Complexity: Initial normalization is O(NlogN). Inserting and checking for overlaps will be O(log(N)^2). You need to do this for the original N rectangles and also for the overlaps. Every time you find an overlap you eliminate at least one of the original rectangles so you can find at most (N-1) overlaps. So overall you need 2N operations. So overall the complexity is going to be O(N(log(N)^2)).

This is better than other approaches because you don't need to check any-to-any rectangles for overlap.

0
votes

This can be solved using a combination of plane sweep and spatial data structure: we merge intersecting rectangles along the sweep line and put any rectangles behind the sweep line to spatial data structure. Every time we get a newly merged rectangle we check spatial data structure for any rectangles intersecting this new rectangle and merge it if found.

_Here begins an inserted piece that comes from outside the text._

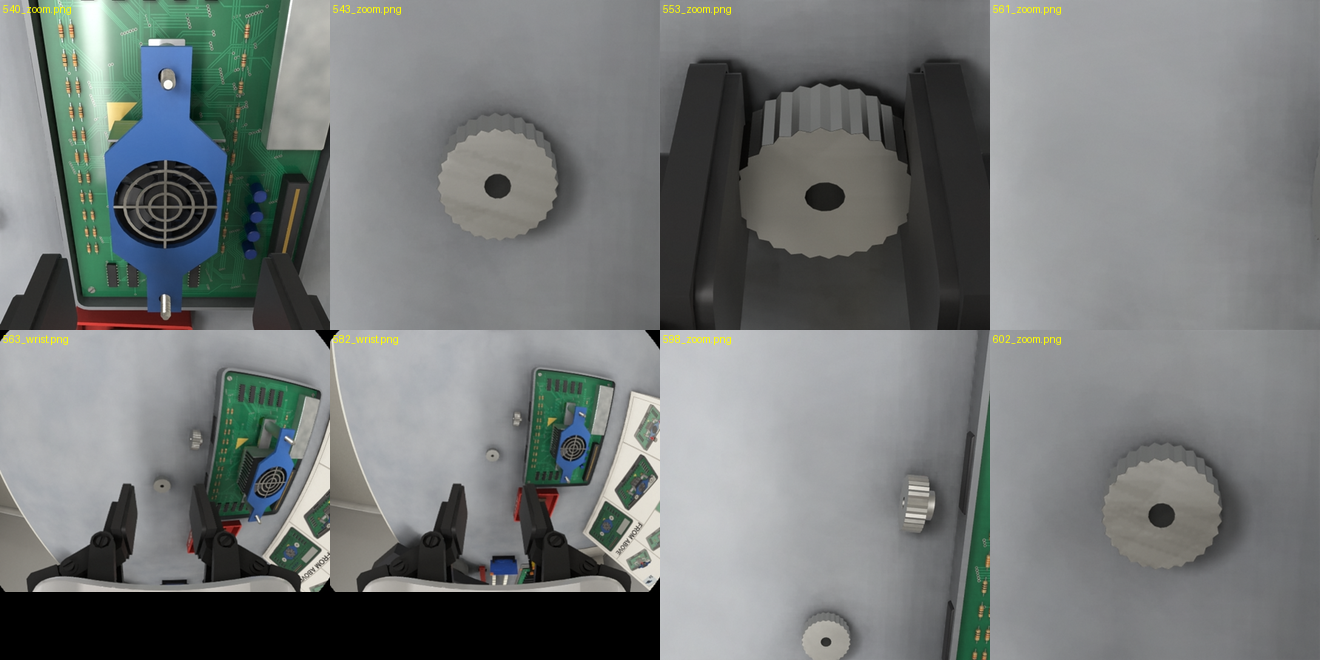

If any rectangle (R) behind the sweep line intersects some rectangle (S) under sweep line then either of two corners of R nearest to the sweep line is inside S. This means that spatial data structure should store points (two points for each rectangle) and answer queries about any point lying inside a given rectangle. One obvious way to implement such data structure is segment tree where each leaf contains the rectangle with top and bottom sides at corresponding y-coordinate and each other node points to one of its descendants containing the rightmost rectangle (where its right side is nearest to the sweep line).

To use such segment tree we should compress (normalize) y-coordinates of rectangles' corners.

  1. Compress y-coordinates
  2. Sort rectangles by x-coordinate of their left sides.
  3. Move sweep line to next rectangle, if it passes right sides of some rectangles, move them to the segment tree.
  4. Check if current rectangle intersects anything along the sweep line. If not go to step 3.
  5. Check if union of rectangles found on step 4 intersects anything in the segment tree and merge recursively, then go to step 4.
  6. When step 3 reaches the end of list get all rectangles under sweep line and all rectangles in segment tree and uncompress their coordinates.

Worst-case time complexity is determined by segment tree: O(n log n). Space complexity is O(n).